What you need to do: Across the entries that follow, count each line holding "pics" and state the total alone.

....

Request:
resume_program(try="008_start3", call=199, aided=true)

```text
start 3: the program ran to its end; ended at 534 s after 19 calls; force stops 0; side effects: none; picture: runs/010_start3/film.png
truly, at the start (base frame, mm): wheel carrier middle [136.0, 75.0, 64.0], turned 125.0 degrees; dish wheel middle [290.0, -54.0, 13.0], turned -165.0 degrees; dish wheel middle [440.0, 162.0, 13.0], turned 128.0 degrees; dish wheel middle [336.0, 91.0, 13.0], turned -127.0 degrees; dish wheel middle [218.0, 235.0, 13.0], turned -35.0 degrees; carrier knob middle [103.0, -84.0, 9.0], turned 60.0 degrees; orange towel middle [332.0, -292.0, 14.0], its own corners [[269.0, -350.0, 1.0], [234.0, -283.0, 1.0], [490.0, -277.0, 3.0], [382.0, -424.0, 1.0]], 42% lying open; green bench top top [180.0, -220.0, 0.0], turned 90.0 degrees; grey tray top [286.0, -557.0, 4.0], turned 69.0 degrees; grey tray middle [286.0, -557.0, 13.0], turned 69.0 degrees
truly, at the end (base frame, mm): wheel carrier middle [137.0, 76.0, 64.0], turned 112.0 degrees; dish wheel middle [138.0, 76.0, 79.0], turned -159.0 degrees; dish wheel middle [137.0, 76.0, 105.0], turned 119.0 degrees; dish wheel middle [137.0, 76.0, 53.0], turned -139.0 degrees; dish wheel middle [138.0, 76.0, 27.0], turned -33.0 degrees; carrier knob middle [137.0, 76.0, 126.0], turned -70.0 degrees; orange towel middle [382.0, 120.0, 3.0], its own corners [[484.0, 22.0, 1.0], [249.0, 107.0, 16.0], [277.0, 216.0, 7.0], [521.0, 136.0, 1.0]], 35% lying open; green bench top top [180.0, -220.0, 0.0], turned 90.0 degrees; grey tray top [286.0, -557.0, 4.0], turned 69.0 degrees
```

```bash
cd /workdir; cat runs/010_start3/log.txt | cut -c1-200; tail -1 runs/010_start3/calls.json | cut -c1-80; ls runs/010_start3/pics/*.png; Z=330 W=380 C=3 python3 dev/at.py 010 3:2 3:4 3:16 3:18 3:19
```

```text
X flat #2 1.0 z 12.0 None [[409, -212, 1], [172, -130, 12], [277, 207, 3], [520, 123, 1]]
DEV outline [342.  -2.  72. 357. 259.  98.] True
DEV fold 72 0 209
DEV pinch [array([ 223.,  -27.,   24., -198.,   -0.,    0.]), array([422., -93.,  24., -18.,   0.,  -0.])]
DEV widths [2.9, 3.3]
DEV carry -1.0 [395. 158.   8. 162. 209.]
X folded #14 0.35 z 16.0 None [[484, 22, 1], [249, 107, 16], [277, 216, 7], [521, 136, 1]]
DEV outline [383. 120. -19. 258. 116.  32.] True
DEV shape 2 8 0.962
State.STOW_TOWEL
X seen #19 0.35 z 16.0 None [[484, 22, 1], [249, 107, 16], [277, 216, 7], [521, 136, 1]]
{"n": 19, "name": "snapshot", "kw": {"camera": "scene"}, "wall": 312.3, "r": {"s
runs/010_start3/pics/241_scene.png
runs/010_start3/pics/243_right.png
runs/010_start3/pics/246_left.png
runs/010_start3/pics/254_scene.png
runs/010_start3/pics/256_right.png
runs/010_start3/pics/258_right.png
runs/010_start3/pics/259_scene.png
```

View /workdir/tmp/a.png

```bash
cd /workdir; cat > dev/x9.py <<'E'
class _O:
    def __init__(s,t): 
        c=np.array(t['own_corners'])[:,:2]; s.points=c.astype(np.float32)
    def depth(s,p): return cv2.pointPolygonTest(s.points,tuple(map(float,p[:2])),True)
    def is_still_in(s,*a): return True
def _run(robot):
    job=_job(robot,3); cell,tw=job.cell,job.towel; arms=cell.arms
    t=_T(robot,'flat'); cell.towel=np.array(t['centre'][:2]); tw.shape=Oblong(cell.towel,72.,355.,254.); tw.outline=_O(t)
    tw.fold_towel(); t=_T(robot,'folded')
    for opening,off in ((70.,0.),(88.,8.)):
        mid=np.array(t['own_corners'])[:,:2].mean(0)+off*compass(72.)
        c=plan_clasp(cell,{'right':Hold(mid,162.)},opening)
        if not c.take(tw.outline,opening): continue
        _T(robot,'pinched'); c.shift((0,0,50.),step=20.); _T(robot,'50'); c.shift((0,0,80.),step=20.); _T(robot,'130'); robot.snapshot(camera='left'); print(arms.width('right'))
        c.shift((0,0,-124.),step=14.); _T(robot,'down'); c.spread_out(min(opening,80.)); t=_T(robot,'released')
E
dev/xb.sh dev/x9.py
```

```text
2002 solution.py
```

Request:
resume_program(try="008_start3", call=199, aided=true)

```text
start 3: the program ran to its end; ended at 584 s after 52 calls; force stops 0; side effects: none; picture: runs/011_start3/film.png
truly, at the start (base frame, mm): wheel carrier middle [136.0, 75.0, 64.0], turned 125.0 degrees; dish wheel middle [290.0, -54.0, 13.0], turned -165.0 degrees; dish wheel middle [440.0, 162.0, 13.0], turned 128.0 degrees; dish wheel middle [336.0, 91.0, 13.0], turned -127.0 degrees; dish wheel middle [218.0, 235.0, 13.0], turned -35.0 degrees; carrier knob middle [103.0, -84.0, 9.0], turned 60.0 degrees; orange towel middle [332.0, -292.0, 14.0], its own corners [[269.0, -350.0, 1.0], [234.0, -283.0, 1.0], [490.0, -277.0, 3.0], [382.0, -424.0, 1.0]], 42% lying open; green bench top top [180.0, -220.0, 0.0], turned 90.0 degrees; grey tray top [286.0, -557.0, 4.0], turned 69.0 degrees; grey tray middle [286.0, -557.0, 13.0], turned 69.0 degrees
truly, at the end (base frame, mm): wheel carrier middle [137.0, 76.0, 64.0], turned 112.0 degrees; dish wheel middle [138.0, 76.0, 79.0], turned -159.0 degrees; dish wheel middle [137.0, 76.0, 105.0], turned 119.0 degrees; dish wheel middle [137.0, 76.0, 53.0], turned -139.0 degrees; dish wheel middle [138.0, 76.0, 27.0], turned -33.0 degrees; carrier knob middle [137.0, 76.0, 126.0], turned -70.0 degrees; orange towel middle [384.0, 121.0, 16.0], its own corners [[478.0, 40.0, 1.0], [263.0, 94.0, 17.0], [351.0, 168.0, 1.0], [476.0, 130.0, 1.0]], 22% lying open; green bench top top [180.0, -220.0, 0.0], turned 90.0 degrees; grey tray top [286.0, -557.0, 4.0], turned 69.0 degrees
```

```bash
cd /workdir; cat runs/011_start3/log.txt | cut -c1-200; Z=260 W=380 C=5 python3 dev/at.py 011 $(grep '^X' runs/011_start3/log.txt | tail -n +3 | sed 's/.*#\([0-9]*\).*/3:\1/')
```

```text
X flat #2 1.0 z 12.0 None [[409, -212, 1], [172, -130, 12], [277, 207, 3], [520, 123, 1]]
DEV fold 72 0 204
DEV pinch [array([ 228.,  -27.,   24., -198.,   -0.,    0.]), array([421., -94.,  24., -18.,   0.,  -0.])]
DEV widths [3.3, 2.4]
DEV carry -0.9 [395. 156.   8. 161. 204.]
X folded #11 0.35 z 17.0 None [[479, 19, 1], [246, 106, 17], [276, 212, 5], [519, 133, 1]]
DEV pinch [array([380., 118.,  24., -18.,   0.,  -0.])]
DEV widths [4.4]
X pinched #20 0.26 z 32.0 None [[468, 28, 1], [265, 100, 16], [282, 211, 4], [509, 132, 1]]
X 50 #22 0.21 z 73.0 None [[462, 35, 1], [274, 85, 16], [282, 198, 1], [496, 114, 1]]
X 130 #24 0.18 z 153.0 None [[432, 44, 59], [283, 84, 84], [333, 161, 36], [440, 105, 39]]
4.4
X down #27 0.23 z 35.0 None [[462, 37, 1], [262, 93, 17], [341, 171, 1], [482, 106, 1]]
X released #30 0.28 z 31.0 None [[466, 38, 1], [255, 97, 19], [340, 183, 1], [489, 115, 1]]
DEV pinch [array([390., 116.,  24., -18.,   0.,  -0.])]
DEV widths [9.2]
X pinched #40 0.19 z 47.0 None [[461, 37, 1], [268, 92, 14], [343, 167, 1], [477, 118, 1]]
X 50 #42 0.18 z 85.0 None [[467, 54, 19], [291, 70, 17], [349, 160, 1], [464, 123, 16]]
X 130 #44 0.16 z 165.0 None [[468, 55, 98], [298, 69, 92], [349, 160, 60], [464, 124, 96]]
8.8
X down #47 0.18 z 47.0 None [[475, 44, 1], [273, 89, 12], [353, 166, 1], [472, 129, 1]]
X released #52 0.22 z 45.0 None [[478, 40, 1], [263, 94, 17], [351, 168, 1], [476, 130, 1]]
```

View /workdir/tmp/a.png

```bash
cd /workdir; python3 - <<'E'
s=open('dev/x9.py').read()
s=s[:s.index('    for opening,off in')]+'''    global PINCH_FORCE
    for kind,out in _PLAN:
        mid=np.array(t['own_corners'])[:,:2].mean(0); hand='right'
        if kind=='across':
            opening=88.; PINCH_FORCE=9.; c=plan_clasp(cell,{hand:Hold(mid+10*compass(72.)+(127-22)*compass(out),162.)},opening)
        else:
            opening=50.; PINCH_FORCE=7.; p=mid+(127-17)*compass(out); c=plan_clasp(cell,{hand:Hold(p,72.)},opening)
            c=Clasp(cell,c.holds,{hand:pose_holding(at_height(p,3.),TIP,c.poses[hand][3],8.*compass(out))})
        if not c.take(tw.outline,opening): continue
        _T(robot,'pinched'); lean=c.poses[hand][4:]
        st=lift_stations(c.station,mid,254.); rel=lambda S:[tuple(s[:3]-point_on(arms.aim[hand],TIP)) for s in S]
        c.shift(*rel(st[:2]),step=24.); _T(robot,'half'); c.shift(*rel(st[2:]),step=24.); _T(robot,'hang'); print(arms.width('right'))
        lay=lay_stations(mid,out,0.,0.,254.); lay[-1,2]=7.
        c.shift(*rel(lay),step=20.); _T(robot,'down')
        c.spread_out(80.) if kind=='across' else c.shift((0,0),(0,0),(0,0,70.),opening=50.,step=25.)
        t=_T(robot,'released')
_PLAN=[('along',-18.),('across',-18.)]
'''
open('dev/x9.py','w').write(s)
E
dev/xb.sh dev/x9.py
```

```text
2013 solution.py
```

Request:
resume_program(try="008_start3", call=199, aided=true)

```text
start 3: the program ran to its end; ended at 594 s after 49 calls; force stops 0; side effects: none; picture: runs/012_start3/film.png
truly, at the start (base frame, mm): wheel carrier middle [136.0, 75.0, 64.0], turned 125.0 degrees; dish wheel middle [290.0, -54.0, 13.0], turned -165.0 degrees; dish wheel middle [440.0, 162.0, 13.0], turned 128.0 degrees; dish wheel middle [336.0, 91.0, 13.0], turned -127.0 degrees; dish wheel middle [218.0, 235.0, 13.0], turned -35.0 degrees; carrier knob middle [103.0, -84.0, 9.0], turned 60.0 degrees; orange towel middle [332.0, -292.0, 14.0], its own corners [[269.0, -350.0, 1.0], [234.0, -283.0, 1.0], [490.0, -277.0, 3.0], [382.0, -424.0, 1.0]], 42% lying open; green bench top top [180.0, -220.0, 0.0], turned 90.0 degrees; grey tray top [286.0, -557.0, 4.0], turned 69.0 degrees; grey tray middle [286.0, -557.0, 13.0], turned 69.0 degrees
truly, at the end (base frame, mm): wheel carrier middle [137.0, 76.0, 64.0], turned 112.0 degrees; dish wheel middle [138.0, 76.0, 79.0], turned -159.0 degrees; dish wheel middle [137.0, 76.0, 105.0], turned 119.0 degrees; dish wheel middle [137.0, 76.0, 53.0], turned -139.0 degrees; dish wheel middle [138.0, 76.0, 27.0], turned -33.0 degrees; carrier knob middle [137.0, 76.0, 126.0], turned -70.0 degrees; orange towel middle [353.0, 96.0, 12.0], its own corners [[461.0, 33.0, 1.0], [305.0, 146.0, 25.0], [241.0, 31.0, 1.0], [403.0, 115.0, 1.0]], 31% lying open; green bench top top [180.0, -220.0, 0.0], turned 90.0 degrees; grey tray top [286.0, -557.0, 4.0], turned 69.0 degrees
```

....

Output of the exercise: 8